Pablo Picasso (1881-1973)
PROPERTY FROM A PRIVATE COLLECTOR
Pablo Picasso (1881-1973)

Picador et personnage

Details
Pablo Picasso (1881-1973)
Picador et personnage
signed 'Picasso' (lower right) and dated three times '4.6.60. 5.6.60. 6.6.60.' (upper left)
brush and India ink and gray wash on Japan paper
19 5/8 x 12¾ in. (49.8 x 32.4 cm.)
Painted on 4-6 June 1960
Provenance
Galerie de l'Elysée (Alex Maguy), Paris.
Private collection, France (acquired from the above, circa 1962); sale, Sotheby's, London, 27 June 2001, lot 156.
Acquired at the above sale by the present owner.
Literature
J.-C. Lambert, Picasso: Dessins de tauromachie 1917-1960, Paris, 1960 (illustrated on the cover).
C. Zervos, Pablo Picasso, Paris, 1968, vol. 19, no. 306 (illustrated, pl. 96).
The Picasso Project, ed., Picasso's Paintings, Watercolors, Drawings and Sculpture: The Sixties I 1960-1963, San Francisco, 2002, p. 70, no. 60-190 (illustrated).
Exhibited
Paris, Galerie Louise Leiris, Picasso, Dessins 1959-1960, 1960, no. 46 (illustrated).
Barcelona, Sala Gaspar, Dibujos de Picasso, 1961, no. 66 (illustrated).
Paris, Galerie de l'Elysée (Alex Maguy), En hommage à Picasso, 1966-1967.

Brought to you by

David Kleiweg de Zwaan
David Kleiweg de Zwaan

Lot Essay

Picasso executed the present drawing during a period in which he was virtually obsessed with the bullfight, or corrida. In 1959 he drew the illustrations for La Tauromaquia o arte de torear, a treatise on bullfighting by Pepe Illo, and provided drawings for Toros y toreros, a text by the artist's friend, the celebrated torero Luis Miguel Dominguín. Speaking of his work at this time, Picasso expressed how he had internalized the corrida, how it had become utterly essential to him, preoccupying him even when he was unable to be at the ring: "Yes, it is my passion...but sometimes something stops me attending...Then, my thoughts are in the arena, I hear the pasodoble, I see the crowd, the entry of the troop, the first bull. One time I felt so bad at missing a fight that I began to conjure up all its phases in my mind...and this has rooted me completely in the art of the bullfight..." (quoted in Picasso, Toros y toreros, exh. cat., Musée Picasso, Paris, 1993, p. 224).

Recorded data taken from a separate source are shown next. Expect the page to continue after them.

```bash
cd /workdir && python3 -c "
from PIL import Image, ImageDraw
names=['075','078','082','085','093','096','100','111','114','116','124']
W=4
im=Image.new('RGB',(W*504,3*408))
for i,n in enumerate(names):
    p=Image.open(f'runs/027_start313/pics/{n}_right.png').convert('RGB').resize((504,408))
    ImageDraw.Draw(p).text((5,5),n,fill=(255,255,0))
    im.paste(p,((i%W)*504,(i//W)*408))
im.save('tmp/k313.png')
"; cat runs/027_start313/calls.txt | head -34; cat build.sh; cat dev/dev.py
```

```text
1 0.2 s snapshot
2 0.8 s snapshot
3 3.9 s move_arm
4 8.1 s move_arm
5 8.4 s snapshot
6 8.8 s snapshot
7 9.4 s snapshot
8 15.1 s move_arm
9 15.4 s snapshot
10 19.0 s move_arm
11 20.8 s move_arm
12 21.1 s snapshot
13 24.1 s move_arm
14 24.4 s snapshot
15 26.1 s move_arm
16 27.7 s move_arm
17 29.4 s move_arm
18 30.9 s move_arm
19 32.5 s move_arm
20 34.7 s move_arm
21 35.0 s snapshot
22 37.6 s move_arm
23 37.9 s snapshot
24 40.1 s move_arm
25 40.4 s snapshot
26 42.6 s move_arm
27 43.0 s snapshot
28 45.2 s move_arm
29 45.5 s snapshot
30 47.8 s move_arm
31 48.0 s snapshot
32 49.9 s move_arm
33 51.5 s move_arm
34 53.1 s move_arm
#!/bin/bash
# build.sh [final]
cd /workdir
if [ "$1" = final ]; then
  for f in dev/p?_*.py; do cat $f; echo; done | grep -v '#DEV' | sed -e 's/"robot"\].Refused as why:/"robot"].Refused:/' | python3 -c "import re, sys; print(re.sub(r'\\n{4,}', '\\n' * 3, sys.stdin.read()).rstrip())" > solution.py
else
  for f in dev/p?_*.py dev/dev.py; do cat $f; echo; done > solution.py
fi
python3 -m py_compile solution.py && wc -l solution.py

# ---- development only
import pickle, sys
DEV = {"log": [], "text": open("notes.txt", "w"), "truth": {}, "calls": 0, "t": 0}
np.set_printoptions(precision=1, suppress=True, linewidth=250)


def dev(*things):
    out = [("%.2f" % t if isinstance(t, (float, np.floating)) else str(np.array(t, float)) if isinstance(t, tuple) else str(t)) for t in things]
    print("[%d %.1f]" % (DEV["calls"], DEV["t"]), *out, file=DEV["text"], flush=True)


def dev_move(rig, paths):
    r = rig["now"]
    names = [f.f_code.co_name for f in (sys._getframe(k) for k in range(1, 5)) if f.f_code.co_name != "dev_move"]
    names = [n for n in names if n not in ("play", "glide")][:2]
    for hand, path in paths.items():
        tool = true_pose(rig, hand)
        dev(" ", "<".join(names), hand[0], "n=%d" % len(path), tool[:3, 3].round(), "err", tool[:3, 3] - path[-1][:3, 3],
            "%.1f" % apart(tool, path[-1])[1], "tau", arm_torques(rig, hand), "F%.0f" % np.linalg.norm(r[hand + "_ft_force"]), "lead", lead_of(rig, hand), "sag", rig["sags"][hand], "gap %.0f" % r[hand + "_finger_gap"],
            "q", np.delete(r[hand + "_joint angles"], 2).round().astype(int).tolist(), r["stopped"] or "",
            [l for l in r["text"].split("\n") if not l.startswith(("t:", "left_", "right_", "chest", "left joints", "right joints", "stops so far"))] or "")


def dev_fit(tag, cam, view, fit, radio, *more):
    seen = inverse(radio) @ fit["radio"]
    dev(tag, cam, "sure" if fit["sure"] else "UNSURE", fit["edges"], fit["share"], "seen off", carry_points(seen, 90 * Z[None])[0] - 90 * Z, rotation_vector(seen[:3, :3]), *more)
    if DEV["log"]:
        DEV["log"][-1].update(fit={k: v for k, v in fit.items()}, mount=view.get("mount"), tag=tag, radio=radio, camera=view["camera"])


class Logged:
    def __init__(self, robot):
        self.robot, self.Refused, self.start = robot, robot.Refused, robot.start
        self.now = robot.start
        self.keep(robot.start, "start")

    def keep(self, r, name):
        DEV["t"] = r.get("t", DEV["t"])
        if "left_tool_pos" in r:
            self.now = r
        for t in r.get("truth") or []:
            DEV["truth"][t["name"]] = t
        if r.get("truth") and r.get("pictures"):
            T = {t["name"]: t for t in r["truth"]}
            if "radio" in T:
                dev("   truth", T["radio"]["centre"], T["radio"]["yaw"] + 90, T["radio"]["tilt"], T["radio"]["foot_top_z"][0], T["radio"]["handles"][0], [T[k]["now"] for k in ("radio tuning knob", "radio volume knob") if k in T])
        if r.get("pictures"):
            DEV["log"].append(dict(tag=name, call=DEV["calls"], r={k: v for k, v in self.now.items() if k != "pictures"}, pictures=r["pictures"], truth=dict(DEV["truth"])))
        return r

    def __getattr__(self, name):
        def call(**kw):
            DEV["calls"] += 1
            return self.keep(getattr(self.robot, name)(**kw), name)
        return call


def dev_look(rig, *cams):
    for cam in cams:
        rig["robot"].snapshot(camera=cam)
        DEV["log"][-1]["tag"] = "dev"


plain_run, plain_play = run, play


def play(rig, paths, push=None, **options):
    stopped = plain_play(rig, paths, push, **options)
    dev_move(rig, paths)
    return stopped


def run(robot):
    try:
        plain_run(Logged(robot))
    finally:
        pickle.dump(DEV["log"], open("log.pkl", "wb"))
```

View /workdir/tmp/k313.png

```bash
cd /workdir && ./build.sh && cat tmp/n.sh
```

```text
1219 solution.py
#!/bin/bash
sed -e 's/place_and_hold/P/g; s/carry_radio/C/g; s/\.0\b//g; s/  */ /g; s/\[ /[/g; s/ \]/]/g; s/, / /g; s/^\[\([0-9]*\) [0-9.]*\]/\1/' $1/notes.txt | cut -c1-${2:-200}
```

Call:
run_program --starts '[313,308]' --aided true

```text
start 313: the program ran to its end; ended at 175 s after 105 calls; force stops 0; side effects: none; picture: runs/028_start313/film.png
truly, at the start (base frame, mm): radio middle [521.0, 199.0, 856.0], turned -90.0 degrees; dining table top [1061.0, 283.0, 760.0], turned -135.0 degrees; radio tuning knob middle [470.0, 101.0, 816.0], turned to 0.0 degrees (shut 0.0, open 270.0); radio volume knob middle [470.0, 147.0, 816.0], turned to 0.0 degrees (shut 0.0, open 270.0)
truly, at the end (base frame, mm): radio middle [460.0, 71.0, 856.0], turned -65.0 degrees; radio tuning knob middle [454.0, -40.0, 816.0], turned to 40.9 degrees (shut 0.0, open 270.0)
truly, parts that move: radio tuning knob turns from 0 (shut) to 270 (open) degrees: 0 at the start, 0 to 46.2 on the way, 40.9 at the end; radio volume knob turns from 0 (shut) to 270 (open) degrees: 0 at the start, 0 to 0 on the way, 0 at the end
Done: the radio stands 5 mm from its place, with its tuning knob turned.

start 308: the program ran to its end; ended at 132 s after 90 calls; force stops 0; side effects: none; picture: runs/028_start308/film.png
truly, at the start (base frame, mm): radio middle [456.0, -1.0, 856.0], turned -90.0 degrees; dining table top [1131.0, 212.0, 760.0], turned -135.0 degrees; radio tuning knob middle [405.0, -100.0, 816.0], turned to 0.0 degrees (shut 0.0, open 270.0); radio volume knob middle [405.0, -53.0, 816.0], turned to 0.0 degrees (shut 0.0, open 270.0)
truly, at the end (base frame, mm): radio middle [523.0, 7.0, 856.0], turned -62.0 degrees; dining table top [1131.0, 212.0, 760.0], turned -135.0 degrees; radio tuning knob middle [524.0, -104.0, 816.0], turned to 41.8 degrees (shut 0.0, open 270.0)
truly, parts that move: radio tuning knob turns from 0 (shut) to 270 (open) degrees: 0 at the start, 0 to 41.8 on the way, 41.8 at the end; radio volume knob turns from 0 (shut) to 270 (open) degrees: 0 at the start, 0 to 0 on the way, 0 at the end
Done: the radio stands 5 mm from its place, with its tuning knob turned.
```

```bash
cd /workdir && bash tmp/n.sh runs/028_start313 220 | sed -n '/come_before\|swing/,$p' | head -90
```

The bullfight and its related themes reflected Picasso's own concerns with nationality and with his native Spain, which he had not been able to visit for so long. It also represented his rekindled interest in machismo as he restlessly entered old age. Art, for Picasso, was a form of autobiography, and the degree to which the artist identified with the role of the bullfighter was evident in the close relationship that he had with Dominguín. Both men expressed and exposed themselves through the style of their art, and intensify the viewer's perception of the subjects they tackle. As with the musketeers and other characters, these images of manly valor acted as substitutes for the artist himself, extensions of his own persona, as he approached old age. In Picador et personnage, the swirling ornate brushwork reveals an image in which Picasso has explored many facets of his life, his personality and his intentions, creating an image that is at once atavistic and rebellious, expressionistic and romantic.